What should really keep ministers awake at night is the nature of the applicants who are most at risk of not getting into university: those with lower entry grades, who consistently prove that they have just as much potential to gain a graduate qualification if given the chance; those from non-traditional backgrounds, who rely on clearing for places; and students whose family and personal circumstances mean that their only real choice is their local university or no university at all.

Million+, working with economics consultancy London Economics, has calculated the funding required to support 5,000 extra students in 2009. After factoring in variables for teaching costs, completion rates, maintenance grants, maintenance and fee loans plus their repayment, we estimate that the total cost to Government of every 5,000 additional full-time students entering a standard three-year programme is £90.06 million. This figure takes into account three years of study and the loan-repayment period post-graduation, but ignores savings in unemployment benefit, the lifetime premium gained from the higher taxes paid by graduates, and the well-evidenced, but intangible, familial and societal benefits associated with graduate qualifications.

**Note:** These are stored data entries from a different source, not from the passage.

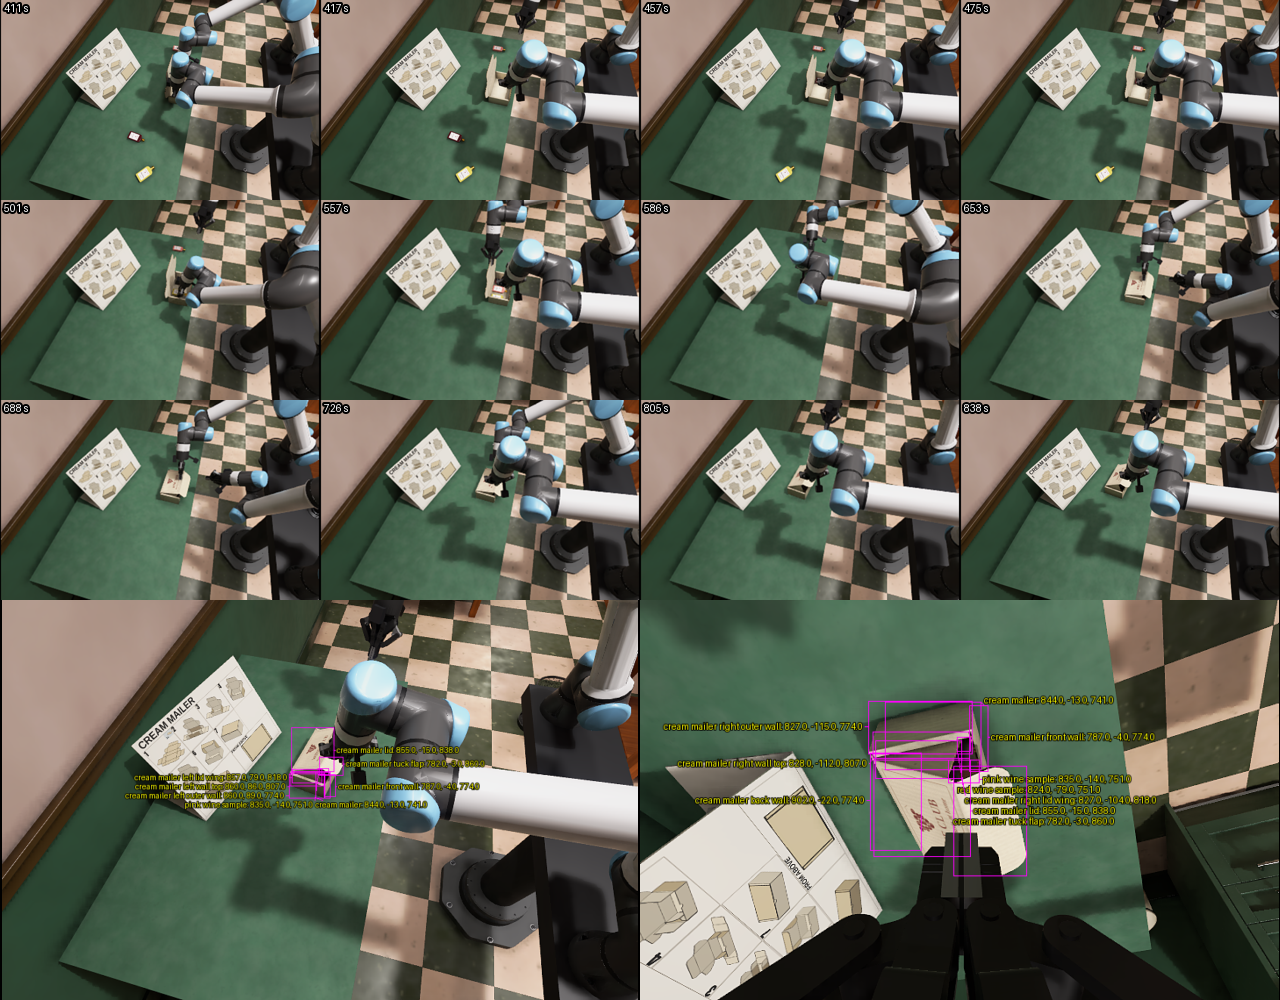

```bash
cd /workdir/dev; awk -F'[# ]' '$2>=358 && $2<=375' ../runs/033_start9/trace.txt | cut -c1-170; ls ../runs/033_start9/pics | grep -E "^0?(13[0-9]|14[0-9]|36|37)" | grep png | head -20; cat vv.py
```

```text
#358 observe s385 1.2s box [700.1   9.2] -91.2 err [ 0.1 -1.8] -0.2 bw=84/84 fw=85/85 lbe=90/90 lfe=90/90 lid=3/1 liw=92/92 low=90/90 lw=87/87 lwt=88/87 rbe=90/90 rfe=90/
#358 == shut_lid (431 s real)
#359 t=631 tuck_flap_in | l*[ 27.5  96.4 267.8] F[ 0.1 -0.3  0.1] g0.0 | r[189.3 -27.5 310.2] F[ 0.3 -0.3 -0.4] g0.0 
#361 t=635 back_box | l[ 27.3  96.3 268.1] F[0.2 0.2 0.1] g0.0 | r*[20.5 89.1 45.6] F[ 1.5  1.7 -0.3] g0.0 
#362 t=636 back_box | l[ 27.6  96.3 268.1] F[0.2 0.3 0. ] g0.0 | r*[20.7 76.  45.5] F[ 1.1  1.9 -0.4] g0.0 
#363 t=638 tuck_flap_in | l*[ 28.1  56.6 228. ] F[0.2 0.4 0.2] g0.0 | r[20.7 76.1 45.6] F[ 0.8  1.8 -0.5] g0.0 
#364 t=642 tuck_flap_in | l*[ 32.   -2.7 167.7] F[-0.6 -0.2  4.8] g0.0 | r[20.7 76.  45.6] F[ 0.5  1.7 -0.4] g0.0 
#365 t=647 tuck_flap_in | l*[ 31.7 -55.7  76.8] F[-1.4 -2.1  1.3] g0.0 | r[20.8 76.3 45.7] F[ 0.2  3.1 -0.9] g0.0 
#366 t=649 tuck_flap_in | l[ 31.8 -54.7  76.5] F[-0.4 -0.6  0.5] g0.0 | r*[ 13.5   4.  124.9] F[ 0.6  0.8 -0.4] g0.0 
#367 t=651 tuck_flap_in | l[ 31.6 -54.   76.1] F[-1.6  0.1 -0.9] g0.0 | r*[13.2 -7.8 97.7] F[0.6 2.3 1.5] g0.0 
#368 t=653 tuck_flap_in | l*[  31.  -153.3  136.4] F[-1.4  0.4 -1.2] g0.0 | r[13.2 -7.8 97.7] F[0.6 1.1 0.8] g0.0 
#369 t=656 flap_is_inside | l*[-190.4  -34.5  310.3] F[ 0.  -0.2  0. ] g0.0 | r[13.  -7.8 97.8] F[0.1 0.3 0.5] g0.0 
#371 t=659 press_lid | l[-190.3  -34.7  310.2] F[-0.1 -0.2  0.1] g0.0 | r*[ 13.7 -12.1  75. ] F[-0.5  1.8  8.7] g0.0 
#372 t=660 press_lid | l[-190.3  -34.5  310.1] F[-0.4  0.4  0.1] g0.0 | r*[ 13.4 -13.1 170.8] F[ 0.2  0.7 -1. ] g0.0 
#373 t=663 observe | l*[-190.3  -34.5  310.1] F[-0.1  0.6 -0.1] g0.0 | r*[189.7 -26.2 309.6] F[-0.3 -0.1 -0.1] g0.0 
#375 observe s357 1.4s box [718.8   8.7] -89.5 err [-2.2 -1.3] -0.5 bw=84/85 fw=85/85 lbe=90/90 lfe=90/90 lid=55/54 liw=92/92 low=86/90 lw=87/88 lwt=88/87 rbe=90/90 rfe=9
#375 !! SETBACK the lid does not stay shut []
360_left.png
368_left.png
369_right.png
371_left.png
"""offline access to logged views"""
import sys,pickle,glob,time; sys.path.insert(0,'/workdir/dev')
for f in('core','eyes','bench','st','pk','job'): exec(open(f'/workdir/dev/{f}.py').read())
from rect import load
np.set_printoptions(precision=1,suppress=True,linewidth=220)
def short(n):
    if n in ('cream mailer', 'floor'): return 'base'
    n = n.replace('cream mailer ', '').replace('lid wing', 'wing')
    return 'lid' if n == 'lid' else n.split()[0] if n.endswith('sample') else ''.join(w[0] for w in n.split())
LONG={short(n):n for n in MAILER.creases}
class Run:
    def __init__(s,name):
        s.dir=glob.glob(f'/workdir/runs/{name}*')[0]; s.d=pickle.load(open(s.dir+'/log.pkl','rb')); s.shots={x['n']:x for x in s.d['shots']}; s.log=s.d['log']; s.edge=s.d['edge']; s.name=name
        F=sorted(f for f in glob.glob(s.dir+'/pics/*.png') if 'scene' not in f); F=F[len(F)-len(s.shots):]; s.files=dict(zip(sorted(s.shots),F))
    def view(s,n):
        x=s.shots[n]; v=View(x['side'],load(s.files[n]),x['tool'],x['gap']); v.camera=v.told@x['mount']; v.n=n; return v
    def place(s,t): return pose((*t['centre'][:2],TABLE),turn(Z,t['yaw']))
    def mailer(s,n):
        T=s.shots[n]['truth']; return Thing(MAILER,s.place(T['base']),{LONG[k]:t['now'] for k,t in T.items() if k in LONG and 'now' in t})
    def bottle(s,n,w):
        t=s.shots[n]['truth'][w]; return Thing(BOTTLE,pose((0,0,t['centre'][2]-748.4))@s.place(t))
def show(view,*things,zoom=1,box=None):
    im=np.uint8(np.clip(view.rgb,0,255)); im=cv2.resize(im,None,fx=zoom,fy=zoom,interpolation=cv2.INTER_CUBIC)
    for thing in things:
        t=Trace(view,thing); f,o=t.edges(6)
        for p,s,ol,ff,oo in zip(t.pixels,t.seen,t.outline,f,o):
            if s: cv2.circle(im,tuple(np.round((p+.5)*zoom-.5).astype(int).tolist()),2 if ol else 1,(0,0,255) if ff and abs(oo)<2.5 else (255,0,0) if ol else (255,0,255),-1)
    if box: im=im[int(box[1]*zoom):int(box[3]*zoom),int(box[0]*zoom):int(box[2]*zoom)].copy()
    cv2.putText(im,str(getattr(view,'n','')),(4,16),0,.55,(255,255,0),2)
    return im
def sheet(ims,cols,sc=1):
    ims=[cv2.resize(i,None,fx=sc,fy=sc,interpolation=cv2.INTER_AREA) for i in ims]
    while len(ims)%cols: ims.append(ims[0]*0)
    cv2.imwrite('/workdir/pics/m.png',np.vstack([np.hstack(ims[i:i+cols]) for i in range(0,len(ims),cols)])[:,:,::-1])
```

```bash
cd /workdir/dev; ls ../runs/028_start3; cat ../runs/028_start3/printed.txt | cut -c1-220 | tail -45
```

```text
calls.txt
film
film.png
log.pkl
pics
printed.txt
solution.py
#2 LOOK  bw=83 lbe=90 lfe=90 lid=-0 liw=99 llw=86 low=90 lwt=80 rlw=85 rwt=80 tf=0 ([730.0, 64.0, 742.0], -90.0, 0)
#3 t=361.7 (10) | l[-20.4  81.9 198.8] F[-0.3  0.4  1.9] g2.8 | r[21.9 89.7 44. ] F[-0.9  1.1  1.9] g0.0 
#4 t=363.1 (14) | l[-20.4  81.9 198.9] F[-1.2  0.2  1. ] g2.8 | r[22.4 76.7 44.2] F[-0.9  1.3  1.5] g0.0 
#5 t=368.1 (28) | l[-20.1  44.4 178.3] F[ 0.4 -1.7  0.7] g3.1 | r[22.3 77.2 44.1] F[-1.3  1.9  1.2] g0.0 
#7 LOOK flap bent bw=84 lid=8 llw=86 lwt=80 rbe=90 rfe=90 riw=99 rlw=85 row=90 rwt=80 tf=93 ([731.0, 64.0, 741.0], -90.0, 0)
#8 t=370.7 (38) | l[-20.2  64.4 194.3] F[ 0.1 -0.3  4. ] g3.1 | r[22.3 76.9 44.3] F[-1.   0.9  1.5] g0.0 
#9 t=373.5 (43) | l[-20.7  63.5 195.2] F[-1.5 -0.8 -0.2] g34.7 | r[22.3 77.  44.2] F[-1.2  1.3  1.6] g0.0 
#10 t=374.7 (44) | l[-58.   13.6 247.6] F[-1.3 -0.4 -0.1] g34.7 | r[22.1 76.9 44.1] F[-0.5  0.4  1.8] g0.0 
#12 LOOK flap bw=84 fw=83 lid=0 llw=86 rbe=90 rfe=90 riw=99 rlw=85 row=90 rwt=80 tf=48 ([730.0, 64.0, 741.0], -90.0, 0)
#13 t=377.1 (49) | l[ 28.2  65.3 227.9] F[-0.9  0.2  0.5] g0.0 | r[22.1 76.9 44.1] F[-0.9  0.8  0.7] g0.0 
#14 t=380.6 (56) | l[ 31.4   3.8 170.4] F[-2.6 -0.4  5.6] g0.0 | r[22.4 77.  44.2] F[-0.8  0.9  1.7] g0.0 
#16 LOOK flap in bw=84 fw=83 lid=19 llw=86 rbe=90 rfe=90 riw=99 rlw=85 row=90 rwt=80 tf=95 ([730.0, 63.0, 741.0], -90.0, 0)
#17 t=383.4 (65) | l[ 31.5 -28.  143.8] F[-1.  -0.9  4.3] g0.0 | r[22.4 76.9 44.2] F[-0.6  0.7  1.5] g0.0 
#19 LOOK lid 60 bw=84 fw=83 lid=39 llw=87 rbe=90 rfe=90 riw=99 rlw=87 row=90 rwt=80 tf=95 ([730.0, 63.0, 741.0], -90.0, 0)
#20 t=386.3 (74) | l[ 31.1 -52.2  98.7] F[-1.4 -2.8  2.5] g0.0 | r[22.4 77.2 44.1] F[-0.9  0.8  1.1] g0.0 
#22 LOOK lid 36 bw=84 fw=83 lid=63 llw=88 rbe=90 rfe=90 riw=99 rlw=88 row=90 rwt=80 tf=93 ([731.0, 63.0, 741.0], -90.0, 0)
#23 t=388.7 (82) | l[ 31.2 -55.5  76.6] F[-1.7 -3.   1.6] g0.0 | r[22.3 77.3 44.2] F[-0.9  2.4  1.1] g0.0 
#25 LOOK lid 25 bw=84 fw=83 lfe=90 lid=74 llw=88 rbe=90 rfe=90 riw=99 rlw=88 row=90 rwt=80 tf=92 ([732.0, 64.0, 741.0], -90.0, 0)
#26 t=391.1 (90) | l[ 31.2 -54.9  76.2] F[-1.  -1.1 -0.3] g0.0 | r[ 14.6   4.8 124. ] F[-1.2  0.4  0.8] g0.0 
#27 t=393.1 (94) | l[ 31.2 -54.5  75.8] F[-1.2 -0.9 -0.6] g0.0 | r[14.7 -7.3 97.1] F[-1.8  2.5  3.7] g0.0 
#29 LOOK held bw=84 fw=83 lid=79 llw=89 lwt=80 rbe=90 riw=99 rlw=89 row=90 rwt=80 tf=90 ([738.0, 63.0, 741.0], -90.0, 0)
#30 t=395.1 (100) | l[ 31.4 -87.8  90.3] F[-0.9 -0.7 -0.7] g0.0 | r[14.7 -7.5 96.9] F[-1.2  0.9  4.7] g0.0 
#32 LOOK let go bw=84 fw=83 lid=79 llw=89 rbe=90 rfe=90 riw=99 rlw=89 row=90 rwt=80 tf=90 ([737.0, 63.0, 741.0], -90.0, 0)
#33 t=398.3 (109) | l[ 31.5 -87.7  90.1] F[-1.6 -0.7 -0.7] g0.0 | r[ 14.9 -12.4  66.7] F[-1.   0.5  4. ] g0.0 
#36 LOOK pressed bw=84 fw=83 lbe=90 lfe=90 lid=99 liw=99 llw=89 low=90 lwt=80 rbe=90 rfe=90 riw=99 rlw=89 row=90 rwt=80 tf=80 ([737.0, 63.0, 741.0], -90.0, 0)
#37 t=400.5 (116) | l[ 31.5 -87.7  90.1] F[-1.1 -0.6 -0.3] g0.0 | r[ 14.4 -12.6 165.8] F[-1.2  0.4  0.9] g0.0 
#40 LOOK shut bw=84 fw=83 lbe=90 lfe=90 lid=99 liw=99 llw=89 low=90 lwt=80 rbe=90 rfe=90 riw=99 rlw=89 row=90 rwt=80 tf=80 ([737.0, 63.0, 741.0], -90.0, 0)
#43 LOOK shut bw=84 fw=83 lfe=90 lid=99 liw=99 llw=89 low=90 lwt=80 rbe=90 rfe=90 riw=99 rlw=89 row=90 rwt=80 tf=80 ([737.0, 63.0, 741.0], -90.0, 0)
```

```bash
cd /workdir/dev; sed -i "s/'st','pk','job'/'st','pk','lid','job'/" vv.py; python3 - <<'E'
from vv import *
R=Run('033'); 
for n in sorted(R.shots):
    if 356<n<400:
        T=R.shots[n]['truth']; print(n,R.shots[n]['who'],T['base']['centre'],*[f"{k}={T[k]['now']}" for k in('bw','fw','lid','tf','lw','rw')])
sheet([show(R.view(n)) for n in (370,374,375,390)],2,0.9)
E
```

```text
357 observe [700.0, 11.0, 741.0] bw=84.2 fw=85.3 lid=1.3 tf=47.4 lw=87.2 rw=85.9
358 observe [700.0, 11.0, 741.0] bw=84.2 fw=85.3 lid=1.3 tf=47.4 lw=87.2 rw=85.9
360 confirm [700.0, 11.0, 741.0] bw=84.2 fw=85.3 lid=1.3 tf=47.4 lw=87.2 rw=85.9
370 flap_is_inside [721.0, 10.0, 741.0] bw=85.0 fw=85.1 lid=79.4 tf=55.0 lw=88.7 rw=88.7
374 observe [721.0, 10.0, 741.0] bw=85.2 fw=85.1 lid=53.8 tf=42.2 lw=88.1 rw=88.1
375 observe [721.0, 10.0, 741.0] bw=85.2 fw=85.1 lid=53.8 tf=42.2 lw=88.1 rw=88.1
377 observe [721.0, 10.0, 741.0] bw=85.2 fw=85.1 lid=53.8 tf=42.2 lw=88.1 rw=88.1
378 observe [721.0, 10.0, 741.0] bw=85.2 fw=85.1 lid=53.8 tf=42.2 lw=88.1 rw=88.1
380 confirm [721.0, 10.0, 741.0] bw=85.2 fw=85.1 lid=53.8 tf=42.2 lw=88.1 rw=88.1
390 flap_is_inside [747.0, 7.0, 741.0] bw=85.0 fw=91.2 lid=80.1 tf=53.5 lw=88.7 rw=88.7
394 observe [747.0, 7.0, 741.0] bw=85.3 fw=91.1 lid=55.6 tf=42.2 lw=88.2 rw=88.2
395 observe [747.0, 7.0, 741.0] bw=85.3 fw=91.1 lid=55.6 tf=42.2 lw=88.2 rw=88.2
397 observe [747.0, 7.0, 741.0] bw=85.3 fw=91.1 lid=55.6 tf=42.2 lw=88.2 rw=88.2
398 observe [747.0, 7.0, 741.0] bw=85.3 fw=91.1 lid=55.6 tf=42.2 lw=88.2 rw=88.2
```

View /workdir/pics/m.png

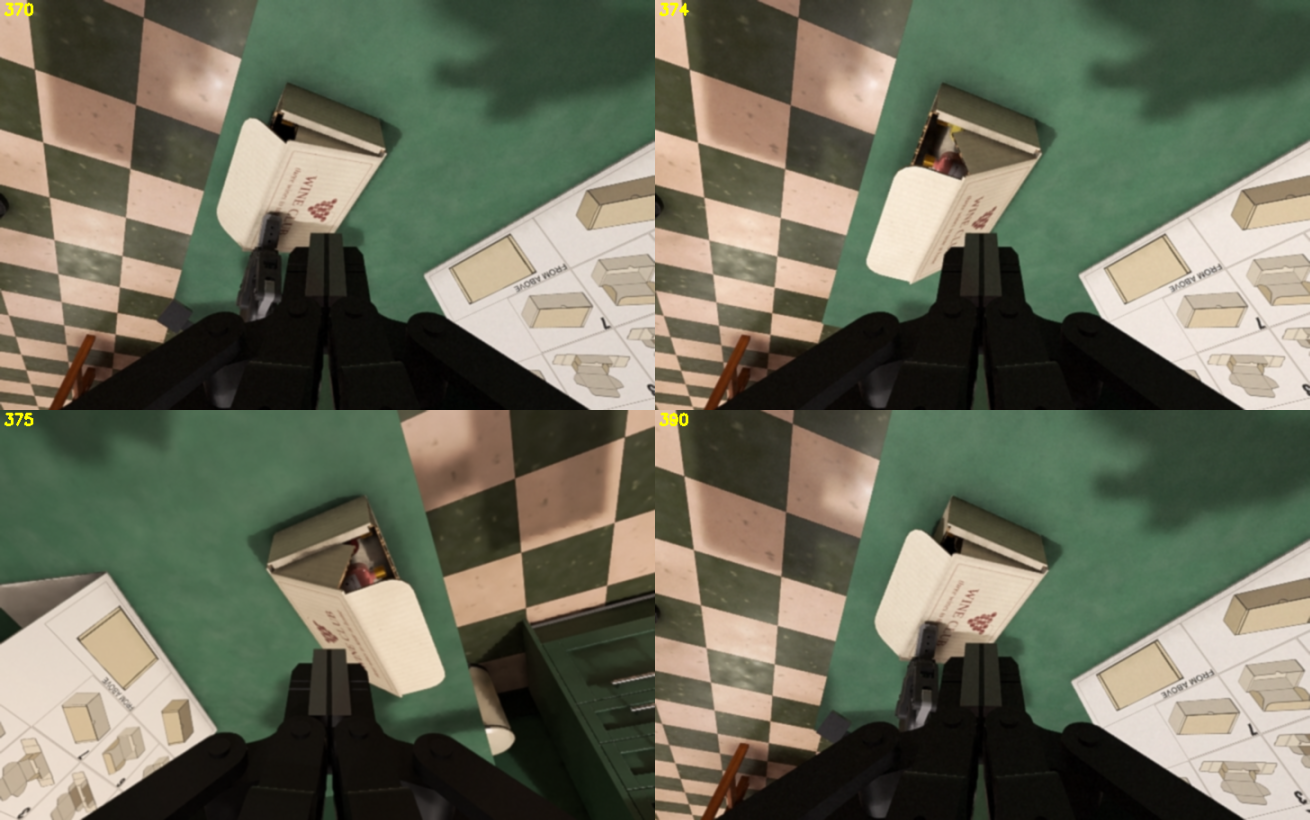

Ed Balls, the Schools Secretary, has allocated £655 million to keep 54,000 16-19-year-olds in education or training in 2009. If the same sum were applied to university places, more than 30,000 additional full-time students could be funded. If additional funds were used to support a mix of full-, part-time and foundation-degree students – a mix of provision we need – numbers could be increased further.

Ministers suggest that the real problem is the cost of student support. They need look no further than the European Investment Bank (EIB), already used by Lord Mandelson to provide loans to the UK’s car industry. The EIB’s remit includes the promotion of the knowledge economy and social inclusion. It is already providing loans to one of the German Lander and to Hungary’s Government to introduce a partial fee-loan system for university funding.

If the UK Government is unable to find the investment required to fund the student-support system and meet the aspirations of people who want to study at university in the middle of a global recession, it should leave no stone unturned. If the EIB can provide the means, BIS should take it.